Drug deaths are on the rise, and understanding who they affect and why is key to fixing the problem.
According to the New York Times, drug overdose deaths have driven up fatalities among young white adults. Conversely, death rates for black youth have been falling. Not since the Vietnam War have young white persons seen more deaths than the previous generation.
And remember, this occurred in the midst of major advances in medicine, which have reduced deaths from many common natural causes such as heart disease. Thus, drug overdose deaths have mitigated medicinal advances in chronic disease for adult whites. Suicide rates among young adults have increased, as well.
The Statistics Look Bleak
The data was analyzed from death certificates (1990-2014) garnered from the Centers for Disease Control and Prevention.The death rates for whites either rose or remained steady for all adult groups under age 65. This trend was even more evident among women. And it rose faster for the less educated, particularly those without a complete high school education.
Drug overdose deaths for whites 25-34 increased five-fold over 15 years (1999-2014). Also, overdose fatalities for whites 35-44 tripled. Drugs included both illicit and prescription medications.
Meanwhile, death rates for young blacks has been falling, largely due to decline in AIDS deaths. Drug overdose deaths are up slightly, but still the gap between white and black young adult deaths is rapidly closing. If the trend continues, the death rates may be equal in under a decade.
What’s Race Got to Do With It?
So why are blacks less likely to be the victims of drug overdoses? Simple – racial profiling. One prevailing theory is that fewer black and minorities are being prescribed opiate painkillers, which are highly addictive.
It is thought that these medicines have contributed to an increase in heroin use. Even on their own, however, they are responsible for many more deaths. But in any case, there is no one factor which can completely explain what is happening.
Yet another theory poses that there are an increasing number of whites not getting a foothold into the economy. Those who are struggling might turn to cheap drugs and alcohol to ease the pain of poverty, stress, isolation, and violence. And the fact that death rates are rising more sharply among the less educated may support this idea.
Mortality rates are a very effective measure of the quality of life of any given people. Compared to other first world countries, death rates for middle-aged whites are rising dramatically.
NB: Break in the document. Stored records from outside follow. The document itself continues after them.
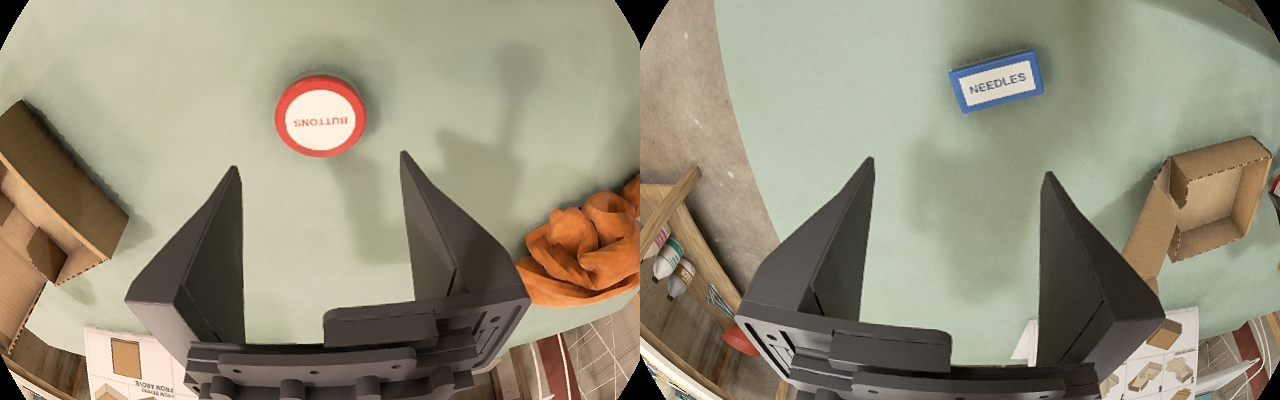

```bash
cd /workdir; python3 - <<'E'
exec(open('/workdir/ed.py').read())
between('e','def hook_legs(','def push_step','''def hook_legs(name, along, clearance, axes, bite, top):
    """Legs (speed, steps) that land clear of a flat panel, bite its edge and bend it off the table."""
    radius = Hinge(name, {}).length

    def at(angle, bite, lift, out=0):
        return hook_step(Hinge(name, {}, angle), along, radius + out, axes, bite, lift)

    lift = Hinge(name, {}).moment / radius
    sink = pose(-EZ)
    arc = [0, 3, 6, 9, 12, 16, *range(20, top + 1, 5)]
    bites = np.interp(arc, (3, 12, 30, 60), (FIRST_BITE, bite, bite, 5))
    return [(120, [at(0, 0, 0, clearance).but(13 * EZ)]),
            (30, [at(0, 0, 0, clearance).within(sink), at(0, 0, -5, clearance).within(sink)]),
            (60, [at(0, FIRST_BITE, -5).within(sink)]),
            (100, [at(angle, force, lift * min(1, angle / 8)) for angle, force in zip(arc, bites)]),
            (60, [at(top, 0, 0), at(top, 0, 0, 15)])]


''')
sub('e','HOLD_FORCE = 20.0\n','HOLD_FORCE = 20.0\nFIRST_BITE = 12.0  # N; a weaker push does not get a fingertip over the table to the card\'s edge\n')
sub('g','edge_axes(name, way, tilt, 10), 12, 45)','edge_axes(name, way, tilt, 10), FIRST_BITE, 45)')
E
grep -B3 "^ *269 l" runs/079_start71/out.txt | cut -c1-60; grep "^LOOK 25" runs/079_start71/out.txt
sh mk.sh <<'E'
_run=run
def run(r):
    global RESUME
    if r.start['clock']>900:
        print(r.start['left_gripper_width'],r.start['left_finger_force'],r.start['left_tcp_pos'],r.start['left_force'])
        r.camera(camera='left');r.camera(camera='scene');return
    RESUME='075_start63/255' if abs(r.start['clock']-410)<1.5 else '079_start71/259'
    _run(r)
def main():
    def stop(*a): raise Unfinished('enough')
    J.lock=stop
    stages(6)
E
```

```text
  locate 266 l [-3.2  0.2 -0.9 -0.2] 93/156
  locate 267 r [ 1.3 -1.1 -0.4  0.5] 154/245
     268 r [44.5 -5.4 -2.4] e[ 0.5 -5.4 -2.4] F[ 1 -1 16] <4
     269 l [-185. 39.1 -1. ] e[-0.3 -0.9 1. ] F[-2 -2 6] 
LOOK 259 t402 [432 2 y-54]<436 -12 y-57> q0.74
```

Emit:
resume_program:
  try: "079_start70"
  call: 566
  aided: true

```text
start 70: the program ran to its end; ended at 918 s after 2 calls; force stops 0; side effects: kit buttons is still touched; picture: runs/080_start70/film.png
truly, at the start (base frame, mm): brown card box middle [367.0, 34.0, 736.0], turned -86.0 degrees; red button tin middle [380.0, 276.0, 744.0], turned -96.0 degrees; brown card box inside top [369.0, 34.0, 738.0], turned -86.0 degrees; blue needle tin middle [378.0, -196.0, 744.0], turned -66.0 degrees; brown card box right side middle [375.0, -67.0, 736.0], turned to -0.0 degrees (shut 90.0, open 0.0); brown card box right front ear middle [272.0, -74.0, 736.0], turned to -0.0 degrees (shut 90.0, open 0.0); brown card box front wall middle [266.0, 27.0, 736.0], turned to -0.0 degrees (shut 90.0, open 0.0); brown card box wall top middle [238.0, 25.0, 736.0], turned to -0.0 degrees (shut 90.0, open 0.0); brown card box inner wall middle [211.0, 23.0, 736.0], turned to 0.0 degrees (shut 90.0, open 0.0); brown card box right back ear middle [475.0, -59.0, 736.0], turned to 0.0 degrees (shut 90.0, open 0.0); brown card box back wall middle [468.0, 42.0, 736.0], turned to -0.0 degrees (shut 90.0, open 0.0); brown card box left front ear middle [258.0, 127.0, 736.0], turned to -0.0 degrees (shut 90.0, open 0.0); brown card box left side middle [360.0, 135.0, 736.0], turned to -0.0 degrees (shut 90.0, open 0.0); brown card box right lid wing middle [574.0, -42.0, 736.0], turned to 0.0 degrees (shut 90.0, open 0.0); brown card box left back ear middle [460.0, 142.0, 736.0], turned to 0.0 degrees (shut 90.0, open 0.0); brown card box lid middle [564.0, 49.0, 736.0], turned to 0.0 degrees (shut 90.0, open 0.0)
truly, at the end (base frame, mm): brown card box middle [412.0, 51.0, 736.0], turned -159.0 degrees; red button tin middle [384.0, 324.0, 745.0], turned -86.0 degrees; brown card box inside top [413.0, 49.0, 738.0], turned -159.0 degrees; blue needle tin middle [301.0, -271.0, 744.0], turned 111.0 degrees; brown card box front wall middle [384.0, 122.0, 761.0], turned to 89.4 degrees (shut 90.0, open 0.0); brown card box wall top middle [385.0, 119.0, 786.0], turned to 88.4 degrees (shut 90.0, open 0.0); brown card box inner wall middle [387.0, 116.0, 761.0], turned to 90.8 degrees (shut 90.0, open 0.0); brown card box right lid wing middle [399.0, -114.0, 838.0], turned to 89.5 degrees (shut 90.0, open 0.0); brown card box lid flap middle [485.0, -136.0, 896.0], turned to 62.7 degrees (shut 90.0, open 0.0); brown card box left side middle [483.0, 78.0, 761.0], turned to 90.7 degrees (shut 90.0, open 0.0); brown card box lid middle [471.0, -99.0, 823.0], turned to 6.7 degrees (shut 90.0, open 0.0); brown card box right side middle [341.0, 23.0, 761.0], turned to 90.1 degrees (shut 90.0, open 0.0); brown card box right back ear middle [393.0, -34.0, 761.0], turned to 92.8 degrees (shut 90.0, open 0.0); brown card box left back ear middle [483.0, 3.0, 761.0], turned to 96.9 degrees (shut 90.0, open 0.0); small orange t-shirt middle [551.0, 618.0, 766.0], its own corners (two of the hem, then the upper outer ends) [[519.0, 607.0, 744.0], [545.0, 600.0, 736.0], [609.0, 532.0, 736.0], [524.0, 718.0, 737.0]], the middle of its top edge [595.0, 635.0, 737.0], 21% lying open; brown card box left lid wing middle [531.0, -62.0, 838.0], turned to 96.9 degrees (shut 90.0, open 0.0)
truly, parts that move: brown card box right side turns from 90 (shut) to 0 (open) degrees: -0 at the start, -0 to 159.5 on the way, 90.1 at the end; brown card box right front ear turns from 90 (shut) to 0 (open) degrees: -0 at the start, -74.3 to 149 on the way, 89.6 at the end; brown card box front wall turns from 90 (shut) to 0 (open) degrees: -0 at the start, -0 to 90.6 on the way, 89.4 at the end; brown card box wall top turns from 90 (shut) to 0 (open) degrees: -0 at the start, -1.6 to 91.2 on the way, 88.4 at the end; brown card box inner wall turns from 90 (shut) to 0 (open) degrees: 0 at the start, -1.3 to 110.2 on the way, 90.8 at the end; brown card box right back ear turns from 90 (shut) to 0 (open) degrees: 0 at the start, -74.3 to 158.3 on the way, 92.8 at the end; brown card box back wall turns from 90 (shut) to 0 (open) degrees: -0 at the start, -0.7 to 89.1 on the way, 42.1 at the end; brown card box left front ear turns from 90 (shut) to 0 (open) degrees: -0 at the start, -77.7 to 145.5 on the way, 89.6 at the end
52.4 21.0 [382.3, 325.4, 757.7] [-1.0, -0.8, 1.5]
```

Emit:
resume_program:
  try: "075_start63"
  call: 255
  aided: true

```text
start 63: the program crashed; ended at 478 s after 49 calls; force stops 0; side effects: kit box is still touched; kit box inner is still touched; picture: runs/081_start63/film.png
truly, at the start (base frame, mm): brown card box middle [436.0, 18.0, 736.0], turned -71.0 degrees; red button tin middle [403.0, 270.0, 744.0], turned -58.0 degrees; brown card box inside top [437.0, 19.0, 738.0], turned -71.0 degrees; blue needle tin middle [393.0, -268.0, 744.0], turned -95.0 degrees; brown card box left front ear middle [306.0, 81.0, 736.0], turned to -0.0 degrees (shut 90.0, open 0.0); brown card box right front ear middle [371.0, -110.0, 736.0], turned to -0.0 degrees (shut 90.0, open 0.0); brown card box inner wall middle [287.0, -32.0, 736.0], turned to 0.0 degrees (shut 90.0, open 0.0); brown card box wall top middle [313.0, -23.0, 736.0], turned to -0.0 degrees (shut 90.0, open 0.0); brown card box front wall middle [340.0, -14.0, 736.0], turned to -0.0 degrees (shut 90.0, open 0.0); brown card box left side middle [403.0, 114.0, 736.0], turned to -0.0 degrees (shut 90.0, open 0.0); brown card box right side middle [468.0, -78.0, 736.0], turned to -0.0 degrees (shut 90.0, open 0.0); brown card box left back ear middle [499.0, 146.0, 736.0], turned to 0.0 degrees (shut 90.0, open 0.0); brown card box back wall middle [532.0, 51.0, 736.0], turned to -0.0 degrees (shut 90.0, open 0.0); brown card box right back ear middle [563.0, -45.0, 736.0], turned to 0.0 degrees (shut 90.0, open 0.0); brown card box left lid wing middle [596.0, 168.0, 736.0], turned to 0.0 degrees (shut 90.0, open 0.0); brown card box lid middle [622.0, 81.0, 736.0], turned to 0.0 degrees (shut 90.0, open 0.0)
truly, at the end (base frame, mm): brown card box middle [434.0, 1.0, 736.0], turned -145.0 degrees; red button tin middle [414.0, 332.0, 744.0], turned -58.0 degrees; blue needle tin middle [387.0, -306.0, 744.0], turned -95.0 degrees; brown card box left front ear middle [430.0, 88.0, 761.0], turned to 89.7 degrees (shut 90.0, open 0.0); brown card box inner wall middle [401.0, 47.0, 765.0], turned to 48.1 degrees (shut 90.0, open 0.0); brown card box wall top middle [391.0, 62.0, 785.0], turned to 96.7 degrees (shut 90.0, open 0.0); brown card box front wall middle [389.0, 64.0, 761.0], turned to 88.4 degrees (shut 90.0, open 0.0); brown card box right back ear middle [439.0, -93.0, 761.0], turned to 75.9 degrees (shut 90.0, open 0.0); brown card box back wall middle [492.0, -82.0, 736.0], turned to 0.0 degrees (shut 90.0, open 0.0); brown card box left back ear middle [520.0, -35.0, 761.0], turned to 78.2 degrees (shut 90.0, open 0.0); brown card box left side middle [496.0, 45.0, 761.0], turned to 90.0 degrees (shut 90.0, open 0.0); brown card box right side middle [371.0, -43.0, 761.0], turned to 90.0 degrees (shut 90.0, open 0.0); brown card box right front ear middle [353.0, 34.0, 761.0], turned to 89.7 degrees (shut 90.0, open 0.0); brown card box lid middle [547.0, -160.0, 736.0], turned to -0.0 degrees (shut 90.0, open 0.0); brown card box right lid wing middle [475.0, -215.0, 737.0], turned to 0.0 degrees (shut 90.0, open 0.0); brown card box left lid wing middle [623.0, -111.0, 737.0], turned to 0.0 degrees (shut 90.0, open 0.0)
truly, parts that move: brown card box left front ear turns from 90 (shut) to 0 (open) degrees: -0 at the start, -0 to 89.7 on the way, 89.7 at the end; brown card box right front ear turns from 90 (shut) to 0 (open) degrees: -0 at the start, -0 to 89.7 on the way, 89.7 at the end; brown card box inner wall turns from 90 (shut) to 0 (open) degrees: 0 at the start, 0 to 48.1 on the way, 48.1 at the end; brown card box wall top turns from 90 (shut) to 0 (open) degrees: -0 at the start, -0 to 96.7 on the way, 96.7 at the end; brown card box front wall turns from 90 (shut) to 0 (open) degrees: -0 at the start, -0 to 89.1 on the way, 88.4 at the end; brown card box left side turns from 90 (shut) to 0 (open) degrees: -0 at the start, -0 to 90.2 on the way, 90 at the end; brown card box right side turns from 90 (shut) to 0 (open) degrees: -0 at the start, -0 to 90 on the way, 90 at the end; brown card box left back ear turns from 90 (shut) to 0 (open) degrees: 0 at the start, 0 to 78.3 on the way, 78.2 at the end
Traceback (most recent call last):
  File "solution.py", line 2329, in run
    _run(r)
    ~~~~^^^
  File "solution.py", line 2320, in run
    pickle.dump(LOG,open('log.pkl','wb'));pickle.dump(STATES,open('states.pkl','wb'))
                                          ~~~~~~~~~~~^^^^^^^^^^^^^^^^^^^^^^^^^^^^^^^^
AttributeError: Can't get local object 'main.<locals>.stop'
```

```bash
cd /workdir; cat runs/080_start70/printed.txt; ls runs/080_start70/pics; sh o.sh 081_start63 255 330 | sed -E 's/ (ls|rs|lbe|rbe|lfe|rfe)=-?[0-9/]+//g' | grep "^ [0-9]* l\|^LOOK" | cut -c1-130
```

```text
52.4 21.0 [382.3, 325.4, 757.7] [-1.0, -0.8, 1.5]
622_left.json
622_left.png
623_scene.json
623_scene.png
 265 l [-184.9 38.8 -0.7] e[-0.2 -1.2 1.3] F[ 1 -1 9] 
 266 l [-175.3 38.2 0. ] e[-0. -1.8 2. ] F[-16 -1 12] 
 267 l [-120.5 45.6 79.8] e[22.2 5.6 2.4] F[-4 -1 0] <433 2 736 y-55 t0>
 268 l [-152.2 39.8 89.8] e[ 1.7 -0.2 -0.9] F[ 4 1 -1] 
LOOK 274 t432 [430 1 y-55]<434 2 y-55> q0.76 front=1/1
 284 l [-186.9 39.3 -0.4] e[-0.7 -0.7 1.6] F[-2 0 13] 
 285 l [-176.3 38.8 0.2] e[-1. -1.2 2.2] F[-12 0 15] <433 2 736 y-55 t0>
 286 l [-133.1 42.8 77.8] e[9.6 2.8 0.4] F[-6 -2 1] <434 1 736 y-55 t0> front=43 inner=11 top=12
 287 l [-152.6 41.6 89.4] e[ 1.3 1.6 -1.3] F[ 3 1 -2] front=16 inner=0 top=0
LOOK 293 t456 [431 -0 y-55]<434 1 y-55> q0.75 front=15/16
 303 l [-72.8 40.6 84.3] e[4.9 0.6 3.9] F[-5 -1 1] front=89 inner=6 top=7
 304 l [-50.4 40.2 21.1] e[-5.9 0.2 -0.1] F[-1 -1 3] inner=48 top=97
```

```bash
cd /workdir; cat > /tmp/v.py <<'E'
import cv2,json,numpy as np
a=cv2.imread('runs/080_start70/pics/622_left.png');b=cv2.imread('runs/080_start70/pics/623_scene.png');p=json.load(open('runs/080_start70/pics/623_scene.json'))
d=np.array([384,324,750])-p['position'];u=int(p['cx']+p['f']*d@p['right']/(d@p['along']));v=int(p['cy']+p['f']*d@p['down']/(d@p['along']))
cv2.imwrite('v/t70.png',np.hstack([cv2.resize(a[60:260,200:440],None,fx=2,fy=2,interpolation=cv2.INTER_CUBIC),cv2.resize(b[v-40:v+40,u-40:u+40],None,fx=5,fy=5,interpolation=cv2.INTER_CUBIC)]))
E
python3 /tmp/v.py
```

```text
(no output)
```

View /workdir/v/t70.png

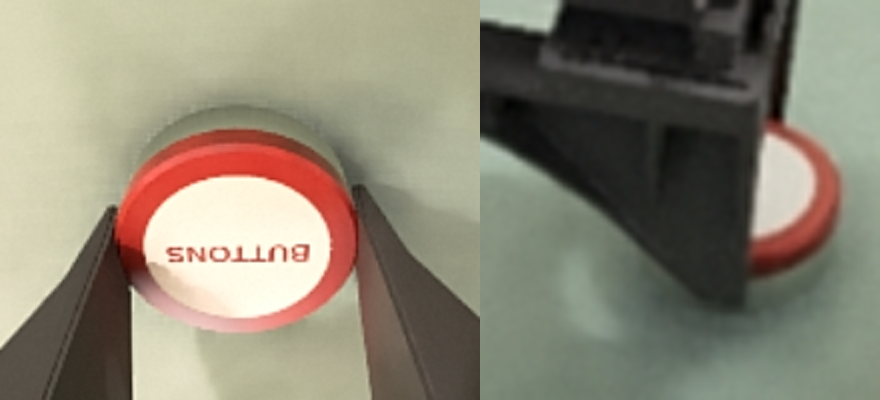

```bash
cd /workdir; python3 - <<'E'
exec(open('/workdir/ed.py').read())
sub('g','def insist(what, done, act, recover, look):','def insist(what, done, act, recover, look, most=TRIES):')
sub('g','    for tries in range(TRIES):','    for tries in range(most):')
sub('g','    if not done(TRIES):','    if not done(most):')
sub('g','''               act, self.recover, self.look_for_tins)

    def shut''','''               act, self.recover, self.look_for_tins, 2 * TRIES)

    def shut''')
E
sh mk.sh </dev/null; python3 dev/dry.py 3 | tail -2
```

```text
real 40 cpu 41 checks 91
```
And many experts believe that what these statistics reveal does not bode well for the future.
What’s Gender Got to Do With It?
According to the data analyzed by the New York Times, white men are dying from drug overdoses more often than blacks, Hispanics and white women.
A few months back, researchers at Princeton University found that middle-aged men experienced an increase in death rate from 1999-2013. This was mainly due to alcohol and drug overdose, suicide, and liver disease.
According to the U.S. News and World Report, drug and alcohol use in men may be associated with an uptick in prescription drug use. This includes addiction, overdose, and suicidal thoughts related to prescription painkillers. Researchers note:
Addictions are hard to treat and pain is hard to control, so those currently in midlife may be a ‘lost generation’ whose future is less bright than those who preceded them.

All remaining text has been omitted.